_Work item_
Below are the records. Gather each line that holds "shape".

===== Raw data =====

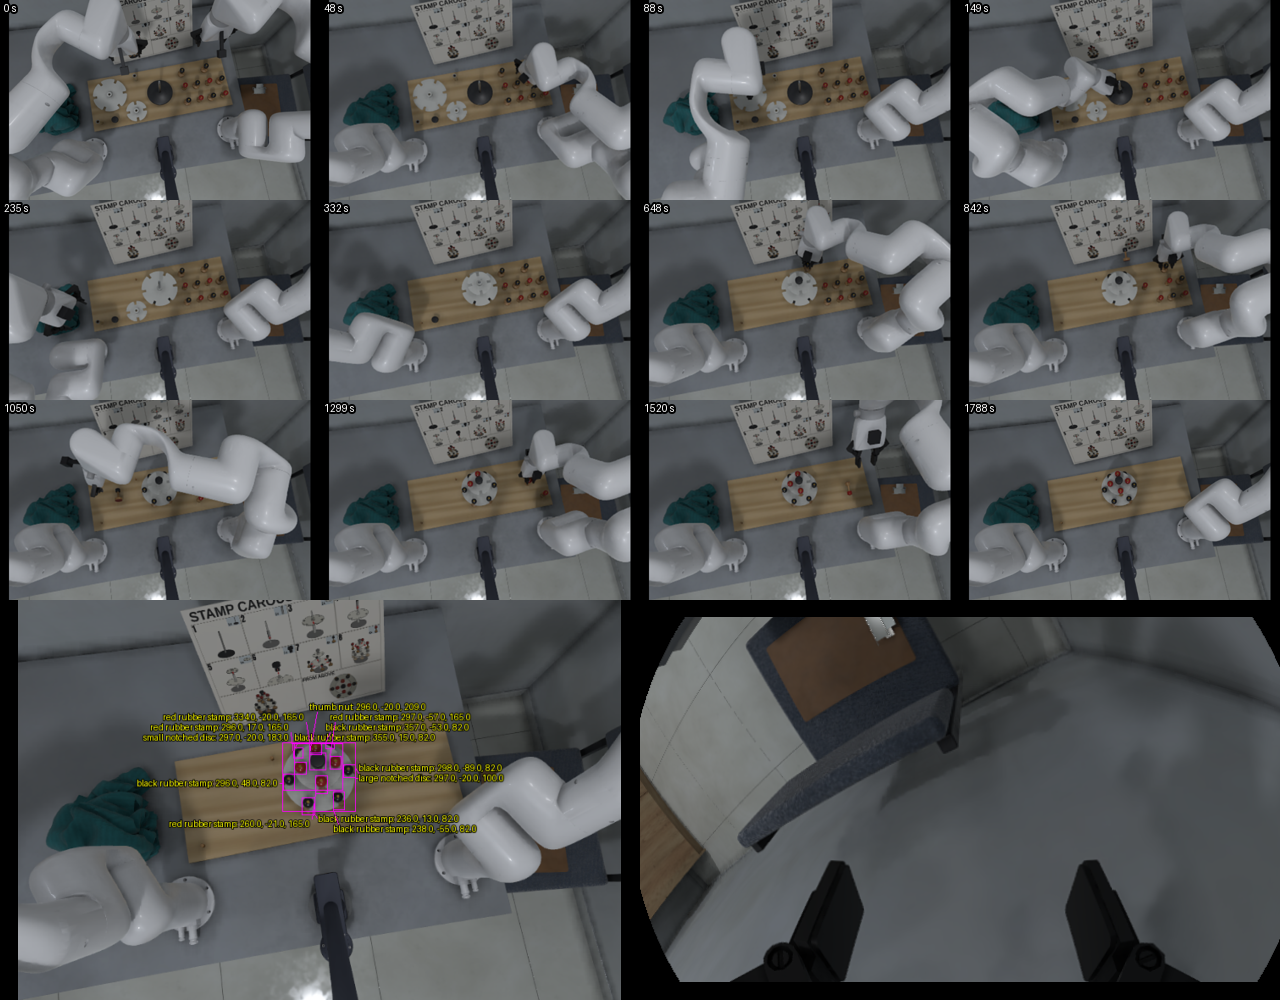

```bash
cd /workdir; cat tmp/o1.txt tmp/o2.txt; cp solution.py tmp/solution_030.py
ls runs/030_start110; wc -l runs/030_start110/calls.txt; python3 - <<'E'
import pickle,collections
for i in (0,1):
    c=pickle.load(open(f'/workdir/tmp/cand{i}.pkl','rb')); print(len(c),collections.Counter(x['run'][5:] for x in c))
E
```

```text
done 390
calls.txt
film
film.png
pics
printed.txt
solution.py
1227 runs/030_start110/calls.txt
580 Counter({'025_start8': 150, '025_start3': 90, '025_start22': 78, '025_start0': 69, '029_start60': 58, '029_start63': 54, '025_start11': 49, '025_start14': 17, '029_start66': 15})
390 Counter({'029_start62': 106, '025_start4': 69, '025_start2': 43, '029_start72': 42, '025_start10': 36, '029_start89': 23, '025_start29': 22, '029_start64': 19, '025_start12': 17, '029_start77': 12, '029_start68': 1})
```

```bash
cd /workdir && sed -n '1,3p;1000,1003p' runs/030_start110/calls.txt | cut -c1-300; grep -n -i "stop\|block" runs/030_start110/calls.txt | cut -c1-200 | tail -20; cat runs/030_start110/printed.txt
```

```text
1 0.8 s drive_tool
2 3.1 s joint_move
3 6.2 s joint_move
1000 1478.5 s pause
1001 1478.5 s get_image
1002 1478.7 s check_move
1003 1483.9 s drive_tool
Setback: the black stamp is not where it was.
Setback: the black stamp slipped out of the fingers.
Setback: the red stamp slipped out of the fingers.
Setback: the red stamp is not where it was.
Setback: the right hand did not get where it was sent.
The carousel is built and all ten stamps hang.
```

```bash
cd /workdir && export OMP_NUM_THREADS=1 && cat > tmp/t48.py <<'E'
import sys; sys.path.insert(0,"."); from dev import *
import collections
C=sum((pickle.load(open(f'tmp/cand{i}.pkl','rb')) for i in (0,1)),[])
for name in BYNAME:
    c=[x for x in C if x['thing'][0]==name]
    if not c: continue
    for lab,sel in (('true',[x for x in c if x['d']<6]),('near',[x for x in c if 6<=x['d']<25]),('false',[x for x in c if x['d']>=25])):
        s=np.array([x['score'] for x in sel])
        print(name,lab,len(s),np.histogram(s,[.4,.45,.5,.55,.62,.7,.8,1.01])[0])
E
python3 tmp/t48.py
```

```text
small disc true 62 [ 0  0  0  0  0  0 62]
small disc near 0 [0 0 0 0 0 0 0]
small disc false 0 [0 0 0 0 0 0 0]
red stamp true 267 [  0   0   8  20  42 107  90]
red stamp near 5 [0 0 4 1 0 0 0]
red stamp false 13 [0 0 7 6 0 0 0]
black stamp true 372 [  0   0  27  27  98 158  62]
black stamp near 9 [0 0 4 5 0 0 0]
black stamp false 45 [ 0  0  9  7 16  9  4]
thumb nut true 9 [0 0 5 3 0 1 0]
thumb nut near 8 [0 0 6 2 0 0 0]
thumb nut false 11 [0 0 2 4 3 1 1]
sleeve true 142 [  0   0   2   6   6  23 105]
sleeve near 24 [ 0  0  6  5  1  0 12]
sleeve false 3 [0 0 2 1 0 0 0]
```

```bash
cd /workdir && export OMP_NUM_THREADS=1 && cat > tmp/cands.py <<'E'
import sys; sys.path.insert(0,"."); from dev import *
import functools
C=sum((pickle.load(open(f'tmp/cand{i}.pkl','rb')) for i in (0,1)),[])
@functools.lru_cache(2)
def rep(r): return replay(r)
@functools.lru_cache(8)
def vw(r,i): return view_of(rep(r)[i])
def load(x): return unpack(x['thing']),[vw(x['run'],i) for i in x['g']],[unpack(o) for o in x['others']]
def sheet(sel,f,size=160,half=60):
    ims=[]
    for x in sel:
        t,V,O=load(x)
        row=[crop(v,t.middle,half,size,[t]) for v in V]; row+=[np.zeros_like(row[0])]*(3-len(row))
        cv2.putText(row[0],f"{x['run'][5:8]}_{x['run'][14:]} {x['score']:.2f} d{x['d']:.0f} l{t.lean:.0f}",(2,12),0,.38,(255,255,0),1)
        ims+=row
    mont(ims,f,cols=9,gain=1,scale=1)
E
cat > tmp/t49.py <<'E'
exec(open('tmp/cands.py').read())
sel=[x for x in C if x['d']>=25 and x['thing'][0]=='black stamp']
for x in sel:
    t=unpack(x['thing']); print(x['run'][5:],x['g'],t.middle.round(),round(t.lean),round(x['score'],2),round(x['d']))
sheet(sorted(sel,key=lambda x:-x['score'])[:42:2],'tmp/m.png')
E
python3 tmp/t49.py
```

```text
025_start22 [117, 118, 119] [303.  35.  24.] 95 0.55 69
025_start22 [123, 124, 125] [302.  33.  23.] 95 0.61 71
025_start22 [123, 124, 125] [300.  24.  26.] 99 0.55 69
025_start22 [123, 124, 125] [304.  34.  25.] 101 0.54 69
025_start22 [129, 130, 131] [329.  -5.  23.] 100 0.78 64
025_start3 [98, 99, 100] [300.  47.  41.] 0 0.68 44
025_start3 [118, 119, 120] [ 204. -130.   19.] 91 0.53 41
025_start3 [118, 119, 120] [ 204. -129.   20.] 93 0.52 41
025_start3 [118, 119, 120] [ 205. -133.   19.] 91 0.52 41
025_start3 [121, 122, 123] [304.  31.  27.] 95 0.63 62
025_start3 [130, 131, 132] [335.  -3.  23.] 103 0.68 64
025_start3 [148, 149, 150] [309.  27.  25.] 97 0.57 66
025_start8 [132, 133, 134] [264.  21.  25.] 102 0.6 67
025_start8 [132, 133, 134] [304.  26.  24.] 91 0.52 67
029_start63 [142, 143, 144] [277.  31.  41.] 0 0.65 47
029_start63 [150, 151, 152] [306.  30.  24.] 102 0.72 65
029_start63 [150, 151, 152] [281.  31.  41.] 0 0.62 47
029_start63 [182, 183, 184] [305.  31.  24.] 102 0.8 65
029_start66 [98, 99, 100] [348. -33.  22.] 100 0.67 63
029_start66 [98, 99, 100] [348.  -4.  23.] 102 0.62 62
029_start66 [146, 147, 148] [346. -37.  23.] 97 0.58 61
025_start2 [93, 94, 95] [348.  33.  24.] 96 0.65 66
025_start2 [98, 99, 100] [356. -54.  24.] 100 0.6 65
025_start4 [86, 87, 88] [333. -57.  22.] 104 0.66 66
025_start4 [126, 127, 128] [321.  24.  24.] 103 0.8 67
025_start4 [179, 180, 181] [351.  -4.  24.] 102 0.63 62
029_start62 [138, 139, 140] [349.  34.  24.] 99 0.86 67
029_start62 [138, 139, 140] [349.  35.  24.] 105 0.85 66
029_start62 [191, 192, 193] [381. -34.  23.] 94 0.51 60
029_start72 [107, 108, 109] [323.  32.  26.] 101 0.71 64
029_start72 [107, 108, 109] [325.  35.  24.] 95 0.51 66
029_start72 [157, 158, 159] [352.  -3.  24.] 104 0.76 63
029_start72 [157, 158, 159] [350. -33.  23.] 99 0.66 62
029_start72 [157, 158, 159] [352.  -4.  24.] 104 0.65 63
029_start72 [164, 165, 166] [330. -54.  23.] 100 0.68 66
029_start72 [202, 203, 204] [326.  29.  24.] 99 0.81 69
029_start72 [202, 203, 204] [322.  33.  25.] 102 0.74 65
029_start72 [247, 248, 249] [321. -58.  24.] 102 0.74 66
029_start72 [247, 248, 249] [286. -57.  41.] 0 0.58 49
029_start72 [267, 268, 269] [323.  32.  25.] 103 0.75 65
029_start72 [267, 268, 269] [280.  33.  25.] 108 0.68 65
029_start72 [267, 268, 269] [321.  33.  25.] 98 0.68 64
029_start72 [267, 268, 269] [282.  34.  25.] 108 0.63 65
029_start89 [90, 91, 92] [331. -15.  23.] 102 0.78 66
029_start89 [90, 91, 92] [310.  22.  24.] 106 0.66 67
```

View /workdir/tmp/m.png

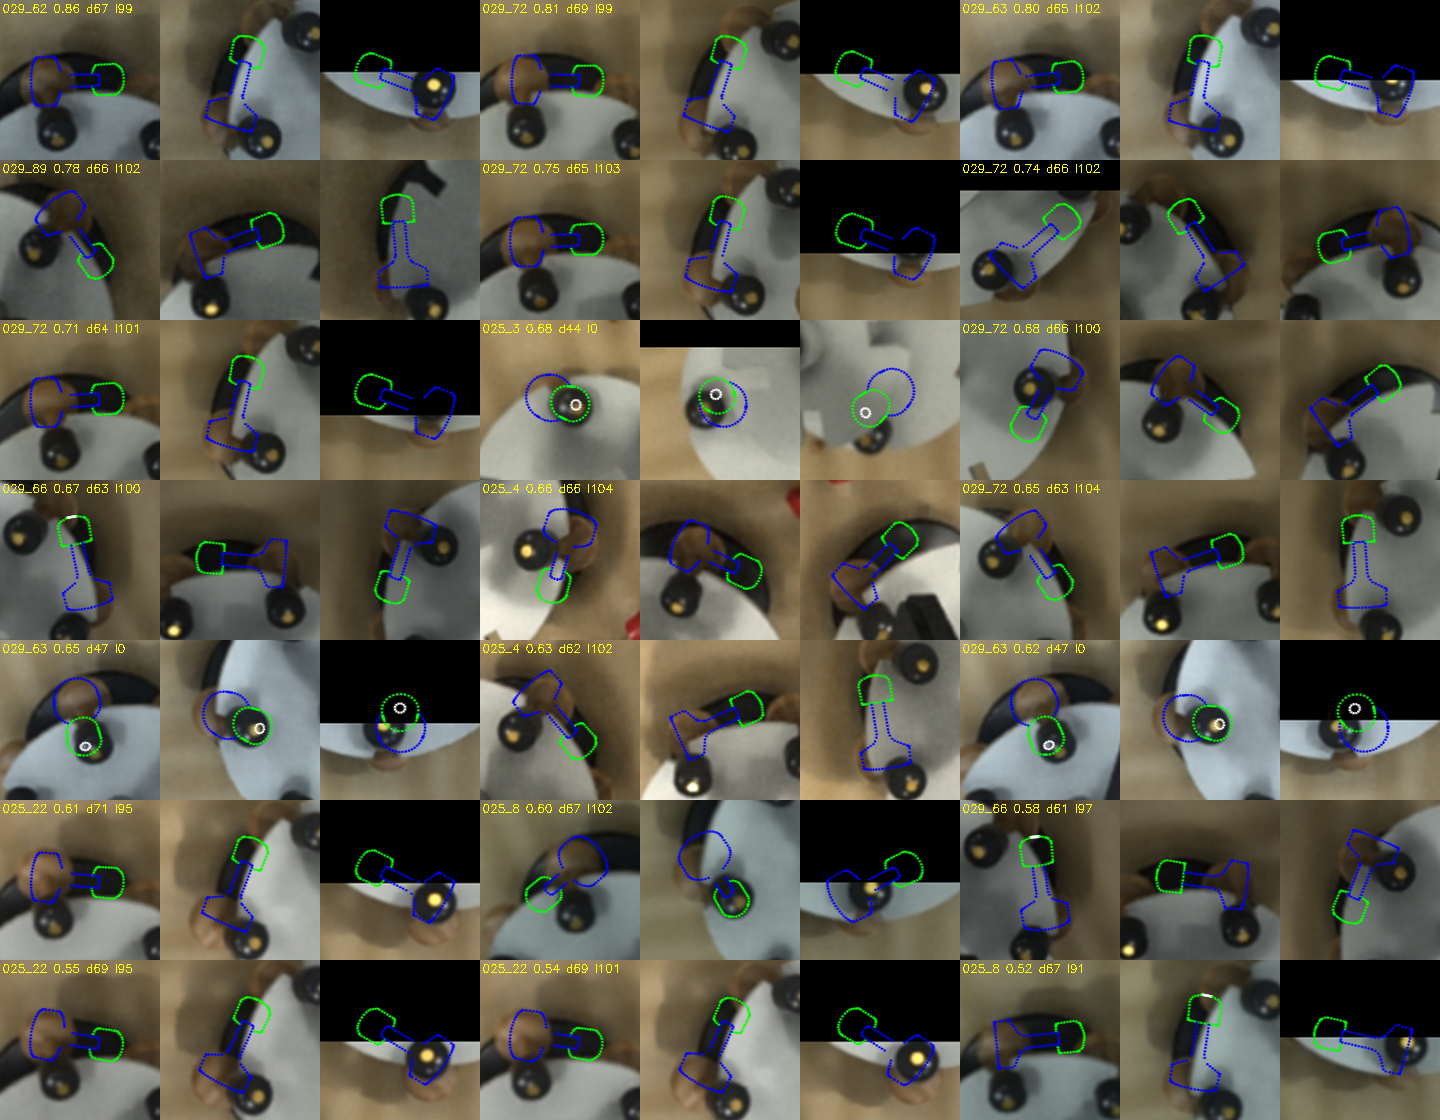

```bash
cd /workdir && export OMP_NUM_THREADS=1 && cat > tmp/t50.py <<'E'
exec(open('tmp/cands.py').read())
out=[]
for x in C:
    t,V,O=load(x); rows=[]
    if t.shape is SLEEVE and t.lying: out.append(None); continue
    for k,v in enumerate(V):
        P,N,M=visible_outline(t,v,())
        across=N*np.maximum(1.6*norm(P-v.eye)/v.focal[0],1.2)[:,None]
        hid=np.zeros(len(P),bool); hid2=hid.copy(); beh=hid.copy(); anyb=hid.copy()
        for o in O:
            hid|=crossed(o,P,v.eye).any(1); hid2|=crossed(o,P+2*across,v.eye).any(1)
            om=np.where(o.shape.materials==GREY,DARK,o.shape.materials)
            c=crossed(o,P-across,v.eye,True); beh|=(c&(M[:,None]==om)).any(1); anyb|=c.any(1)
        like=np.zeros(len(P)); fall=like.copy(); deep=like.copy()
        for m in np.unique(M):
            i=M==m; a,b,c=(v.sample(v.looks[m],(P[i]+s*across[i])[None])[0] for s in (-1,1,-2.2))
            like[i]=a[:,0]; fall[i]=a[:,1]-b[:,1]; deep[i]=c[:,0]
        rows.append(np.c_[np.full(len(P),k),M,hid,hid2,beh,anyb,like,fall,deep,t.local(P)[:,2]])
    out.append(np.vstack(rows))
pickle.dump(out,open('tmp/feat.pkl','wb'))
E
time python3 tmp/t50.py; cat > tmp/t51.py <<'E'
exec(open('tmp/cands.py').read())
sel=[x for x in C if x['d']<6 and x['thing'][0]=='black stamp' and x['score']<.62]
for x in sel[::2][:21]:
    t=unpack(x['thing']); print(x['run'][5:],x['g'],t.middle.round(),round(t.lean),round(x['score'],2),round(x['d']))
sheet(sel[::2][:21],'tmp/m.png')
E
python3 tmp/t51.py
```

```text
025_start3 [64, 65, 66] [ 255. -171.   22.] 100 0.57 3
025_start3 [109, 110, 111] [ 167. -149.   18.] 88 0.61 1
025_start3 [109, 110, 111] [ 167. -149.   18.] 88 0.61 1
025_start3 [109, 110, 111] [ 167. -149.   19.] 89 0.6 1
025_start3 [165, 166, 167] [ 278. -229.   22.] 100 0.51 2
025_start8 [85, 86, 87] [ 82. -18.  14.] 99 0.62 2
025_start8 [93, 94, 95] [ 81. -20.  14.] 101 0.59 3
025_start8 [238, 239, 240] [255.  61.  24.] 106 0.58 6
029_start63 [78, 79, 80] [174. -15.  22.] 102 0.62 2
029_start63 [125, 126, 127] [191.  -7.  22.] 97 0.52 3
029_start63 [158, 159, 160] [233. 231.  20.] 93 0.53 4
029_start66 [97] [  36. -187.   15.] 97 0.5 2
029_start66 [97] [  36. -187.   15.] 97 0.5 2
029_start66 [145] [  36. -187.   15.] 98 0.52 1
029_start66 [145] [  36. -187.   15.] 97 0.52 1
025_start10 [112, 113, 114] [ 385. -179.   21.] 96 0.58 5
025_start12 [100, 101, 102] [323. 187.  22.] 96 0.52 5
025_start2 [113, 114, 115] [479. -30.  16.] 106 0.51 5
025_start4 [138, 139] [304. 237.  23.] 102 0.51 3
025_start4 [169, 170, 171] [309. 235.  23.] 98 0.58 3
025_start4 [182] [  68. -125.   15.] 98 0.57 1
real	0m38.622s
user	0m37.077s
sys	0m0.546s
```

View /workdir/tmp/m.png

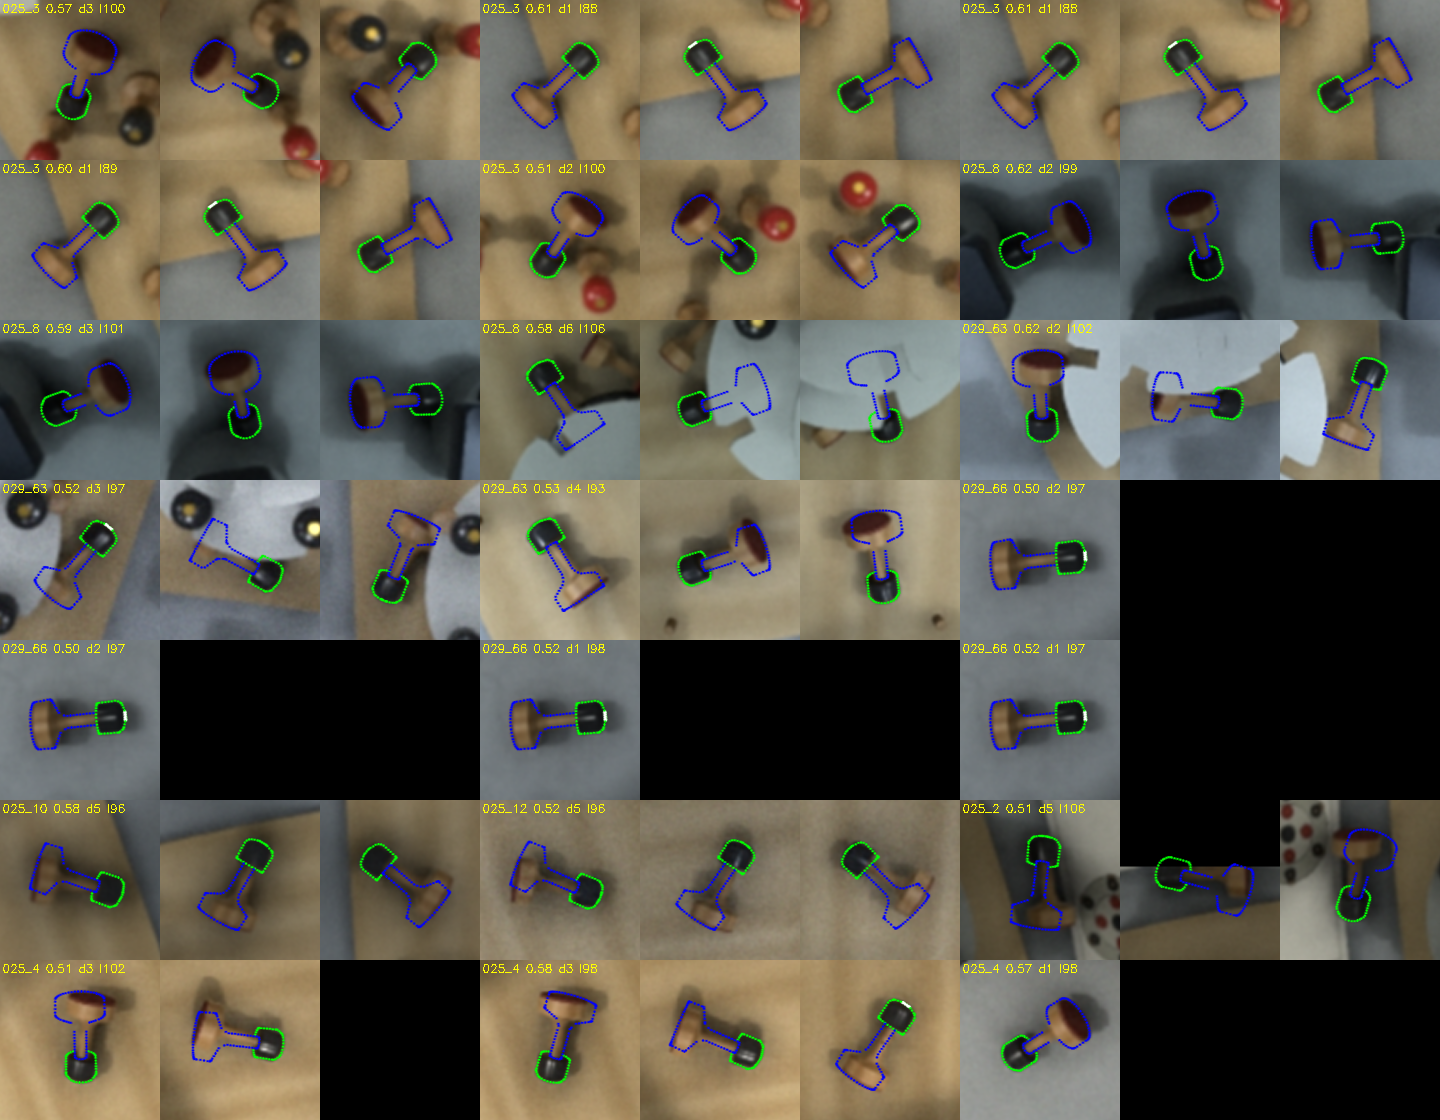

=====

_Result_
    if t.shape is SLEEVE and t.lying: out.append(None); continue
            om=np.where(o.shape.materials==GREY,DARK,o.shape.materials)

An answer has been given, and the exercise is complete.